There are several ways in Java that we can run tasks asynchronously. Built into Java, we have Future and CompletableFuture. We can also use the RxJava library, which gives us the Observable class. In this article, we’ll examine the differences between the three and the benefits and potential use cases for each.

2. Future

The Future interface first appeared in Java 5 and provides very limited functionality. An instance of a Future is a placeholder for a result that will be produced by an asynchronous process and may not yet be available. There is a small range of methods provided to help with this process. We can either cancel a task or get the result from a completed task and also check if a task has been canceled or completed.

To see this in action, let’s create an example asynchronous task. We’ll have an object and a Callable, which acts like it’s retrieving that object from a database.

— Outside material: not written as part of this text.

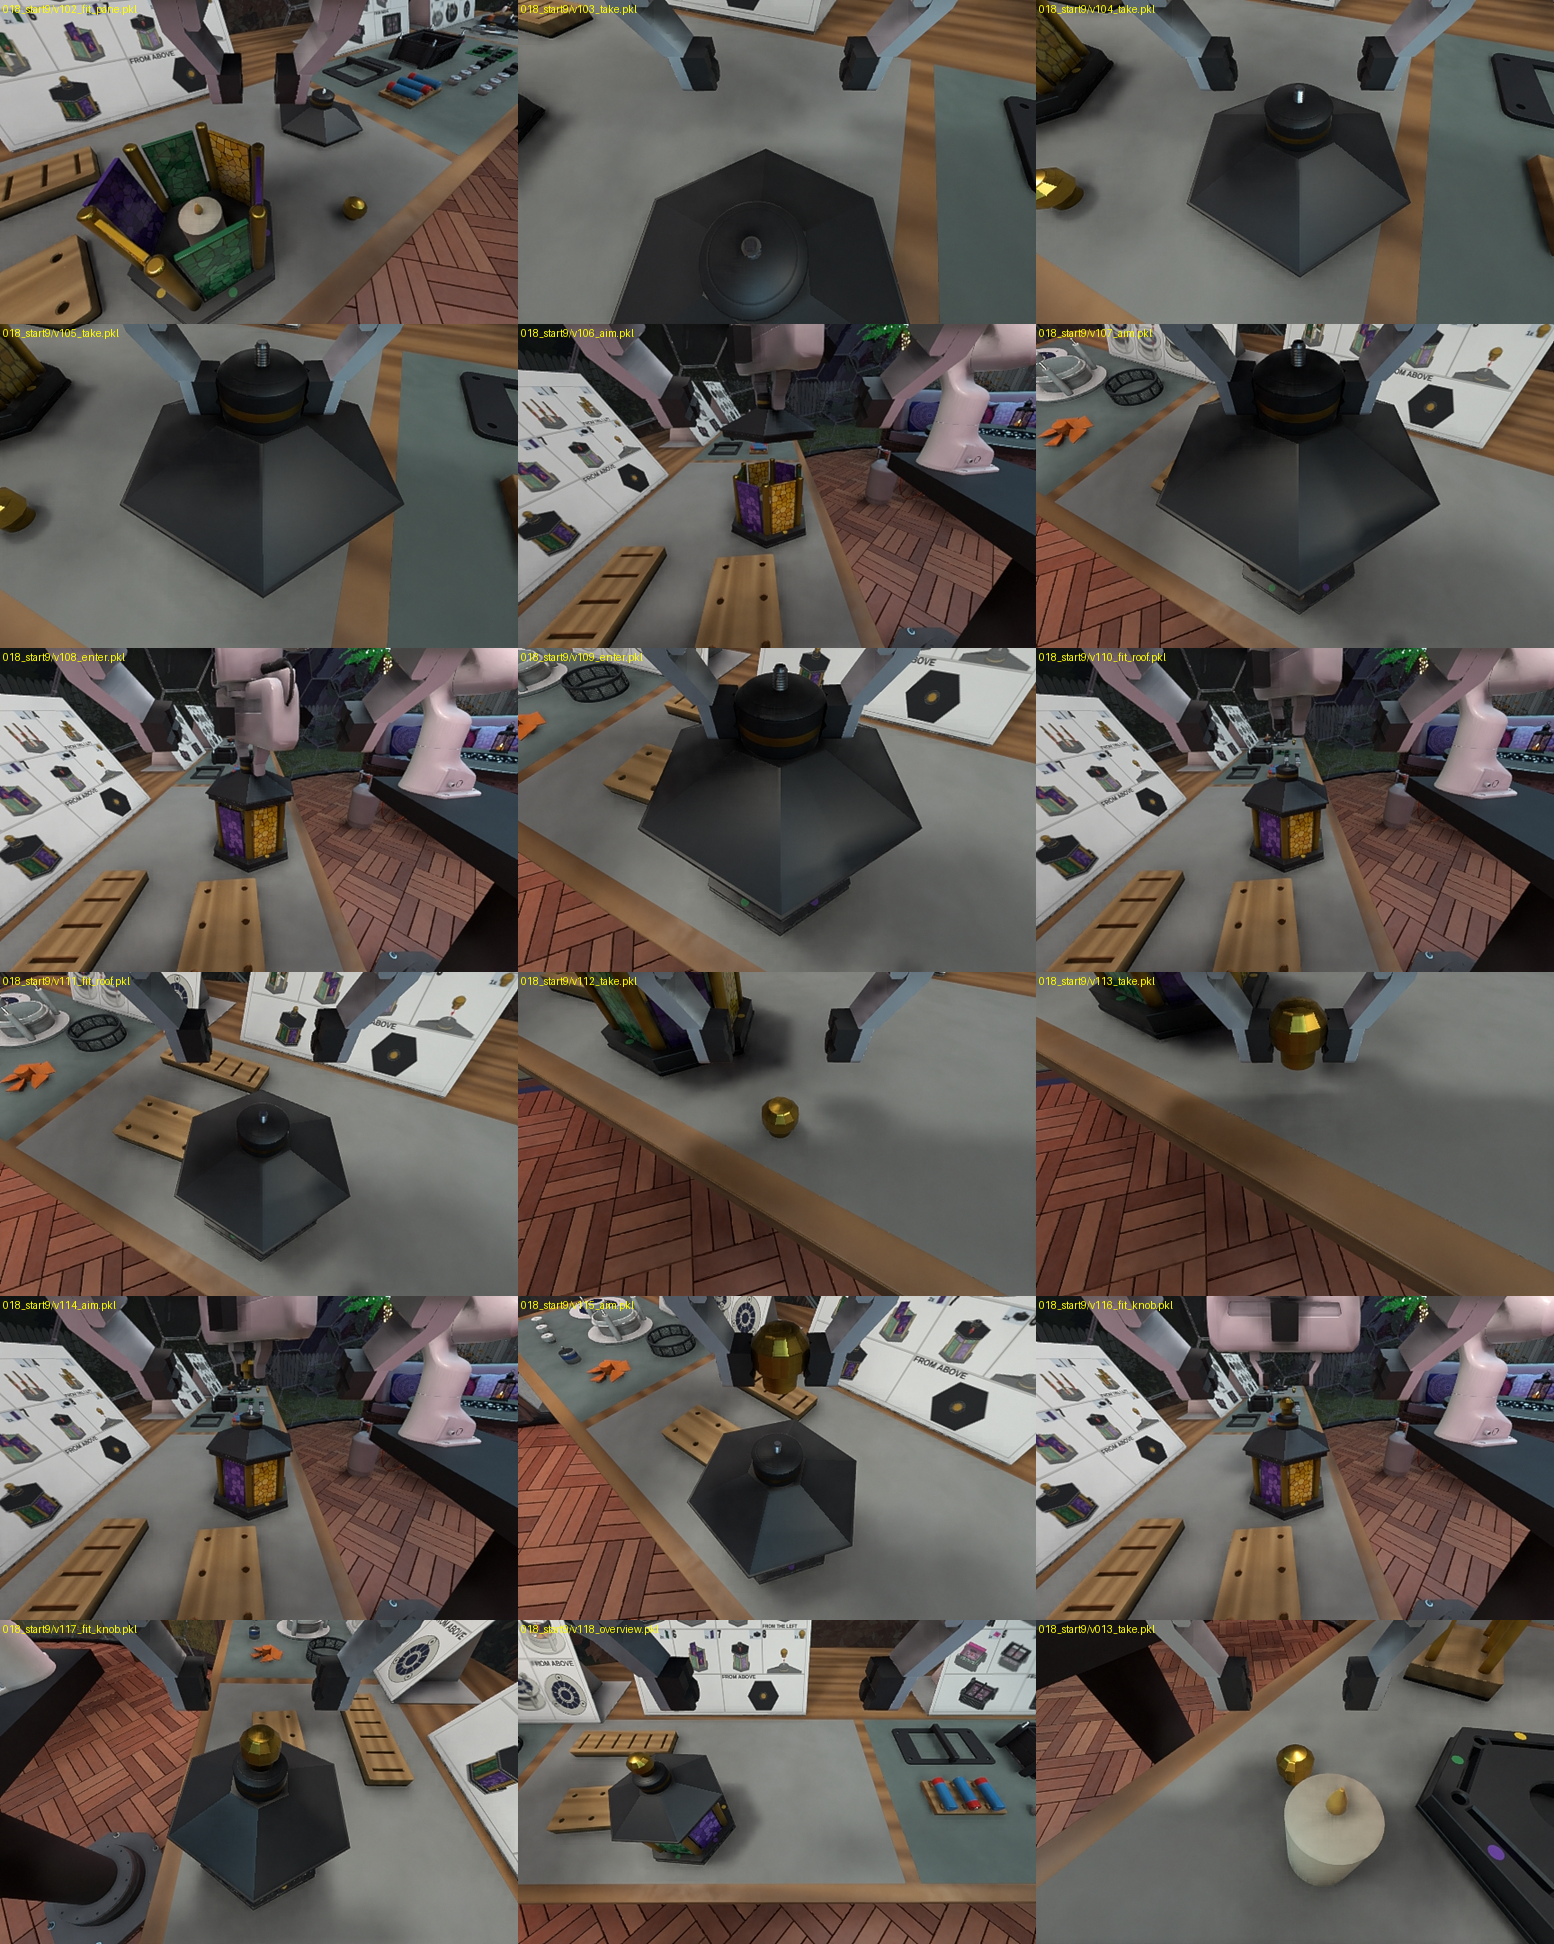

Our object can be very simple:

class TestObject {
    int dataPointOne;
    int dataPointTwo;
    TestObject() {
        dataPointOne = 10;
    }
    // Standard getters and setters
}

So on calling the constructor, we return an instance of TestObject with one of the data points set. We can now create a second class implementing the Callable interface to create that object for us:

class ObjectCallable implements Callable<TestObject> {
    @Override
    TestObject call() {
        return new TestObject();
    }
}

With both of those objects set up, we can write a test to fetch a TestObject using a Future:

@Test
void whenRetrievingObjectWithBasicFuture_thenExpectOnlySingleDataPointSet() throws ExecutionException, InterruptedException {
    ExecutorService exec = Executors.newSingleThreadExecutor();
    Future<TestObject> future = exec.submit(new ObjectCallable());
    TestObject retrievedObject = future.get();
    assertEquals(10, retrievedObject.getDataPointOne());
    assertEquals(0, retrievedObject.getDataPointTwo());
}

Here we’ve created an ExecutorService to which we can submit tasks. Next, we submitted our ObjectCallable class and received a Future in return. Finally, we can call get() on our Future to get the result. We see from the asserts that we have our object with a single data point populated.

3. CompletableFuture

CompletableFuture is an implementation of the Future interface that was released with Java 8. It extends the basic functionality of Future to let us have a lot more control over the results of our asynchronous operations. One of the biggest pieces of added functionality is the option to chain function calls onto the result of the initial task. Let’s see that in action here by repeating the task we did in the previous section. But this time, we want to hydrate the object after we retrieve it. Let’s create an object with a hydration method to populate the second data point in TestObject:

class ObjectHydrator {
    TestObject hydrateTestObject(TestObject testObject){
        testObject.setDataPointTwo(20);
        return testObject;
    }
}

We’ll also need to retrieve our initial TestObject from an implementation of Supplier this time:

class ObjectSupplier implements Supplier<TestObject> {
    @Override
    TestObject get() {
        return new TestObject();
    }
}

With both of those classes ready, let’s put them to use:

@Test
void givenACompletableFuture_whenHydratingObjectAfterRetrieval_thenExpectBothDataPointsSet() throws ExecutionException, InterruptedException {
    ExecutorService exec = Executors.newSingleThreadExecutor();
    ObjectHydrator objectHydrator = new ObjectHydrator();
    CompletableFuture<TestObject> future = CompletableFuture.supplyAsync(new ObjectSupplier(), exec)
      .thenApply(objectHydrator::hydrateTestObject);
    TestObject retrievedObject = future.get();
    assertEquals(10, retrievedObject.getDataPointOne());
    assertEquals(20, retrievedObject.getDataPointTwo());
}

This time we can see from the assertions that thanks to the ability to chain on the hydration method, we’ve got both data points set on our object.

4. RxJava’s Observable

RxJava is a library that lets us build event-driven and asynchronous programs following the reactive programming paradigm.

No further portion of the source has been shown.